Probuphine

. Controlled Substance

Probuphine contains buprenorphine, a Schedule III narcotic under the Controlled Substances Act.

Under the Drug Addiction Treatment Act (DATA) codified at 21 United States Code (U.S.C.) 823(g), use of this product in the treatment of opioid dependence is limited to physicians who meet certain qualifying requirements, and who have notified the Secretary of Health and Human Services (HHS) of their intent to prescribe or dispense this product for the treatment of opioid dependence and have been assigned a unique identification number that must be included on every prescription.

. Abuse

Buprenorphine, like morphine and other opioids, has the potential for being abused and is subject to criminal diversion. Each Probuphine implant contains 74.2 mg of buprenorphine and can come out or protrude, resulting in the potential for accidental exposure or intentional misuse, abuse, and diversion. Healthcare Providers should contact their state professional licensing board or state controlled substances authority for information on how to prevent and detect misuse, abuse, and diversion of buprenorphine.

Abuse of buprenorphine poses a risk of overdose and death. This risk is increased with the concomitant abuse of buprenorphine and alcohol and other substances, especially benzodiazepines.

Proper assessment of the patient, periodic re-evaluation of therapy, and proper handling and storage of Probuphine are appropriate measures that help to limit misuse, abuse, and diversion of opioid drugs.

Monitor all patients receiving Probuphine and provide or refer patients who have conditions indicative of diversion or progression of opioid dependence and addictive behaviors to more intensive and structured treatment for substance use.

. Dependence

Buprenorphine is a partial agonist at the mu-opioid receptor and chronic administration produces physical dependence of the opioid type, characterized by moderate withdrawal signs and symptoms upon abrupt discontinuation or rapid taper. The withdrawal syndrome is typically milder than seen with full agonists and may be delayed in onset.

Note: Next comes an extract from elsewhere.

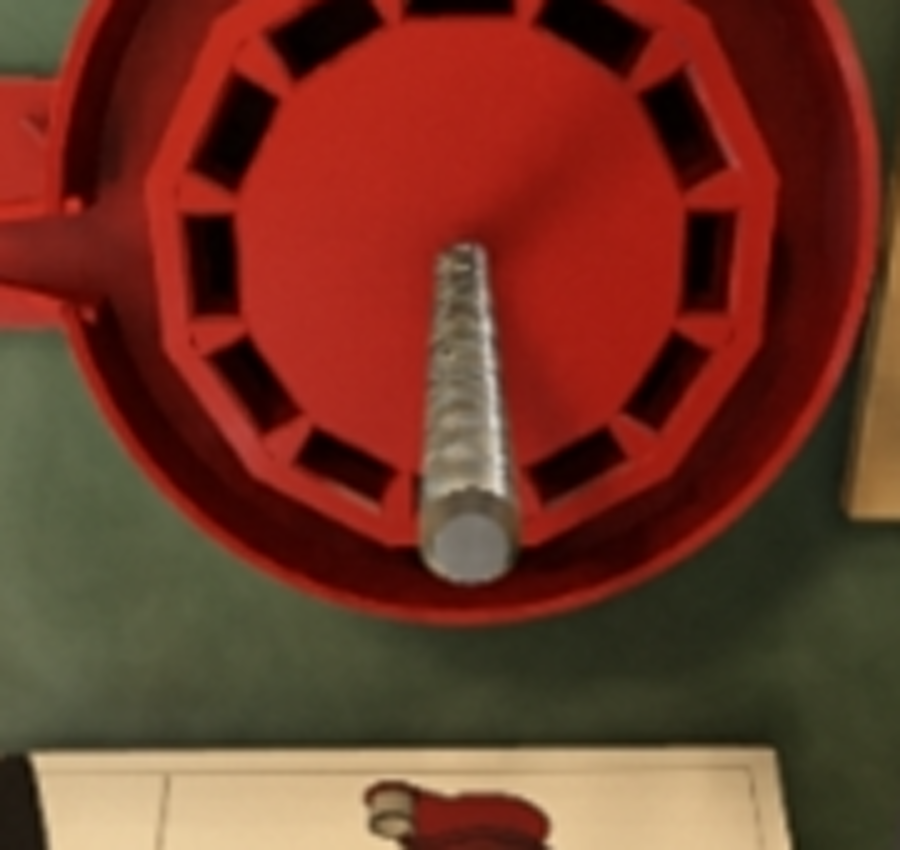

Patients treated with Probuphine who experience a delay between removal of implants and insertion of new implants should be maintained on their previous dose of sublingual buprenorphine. Patients who elect to discontinue Probuphine treatment without continuing on other buprenorphine treatment should be monitored for withdrawal. Some or all of the following can characterize this syndrome: restlessness, lacrimation, rhinorrhea, yawning, perspiration, chills, myalgia, and mydriasis. Other signs and symptoms also may develop, including: irritability, anxiety, backache, joint pain, weakness, abdominal cramps, insomnia, nausea, anorexia, vomiting, diarrhea, or increased blood pressure, respiratory rate, or heart rate [see Warnings and Precautions (5.7)].

Neonatal opioid withdrawal syndrome (NOWS) is an expected and treatable outcome of prolonged use of opioids during pregnancy [see Warnings and Precautions (5.5)].

Clinical Presentation

The manifestations of acute buprenorphine overdose include pinpoint pupils, sedation, hypotension, respiratory depression, and death.

Treatment of Overdose

In case of overdose, priorities are the re-establishment of a patent and protected airway and institution of assisted ventilation, if needed. Employ other supportive measures (including oxygen, vasopressors) in the management of circulatory shock and pulmonary edema as indicated. Cardiac arrest or arrhythmias will require advanced life support techniques.

The opioid antagonist naloxone is a specific antidote to respiratory depression resulting from opioid overdose. Naloxone may be of value for the management of buprenorphine overdose. Higher than normal doses and repeated administration may be necessary.

Clinicians should consider the potential role and contribution of buprenorphine, other CNS depressant drugs, and other opioids in a patient's clinical presentation, in determining whether the implants should be removed. In an emergency situation, the removal procedure can be performed by a surgeon who is not certified in the REMS.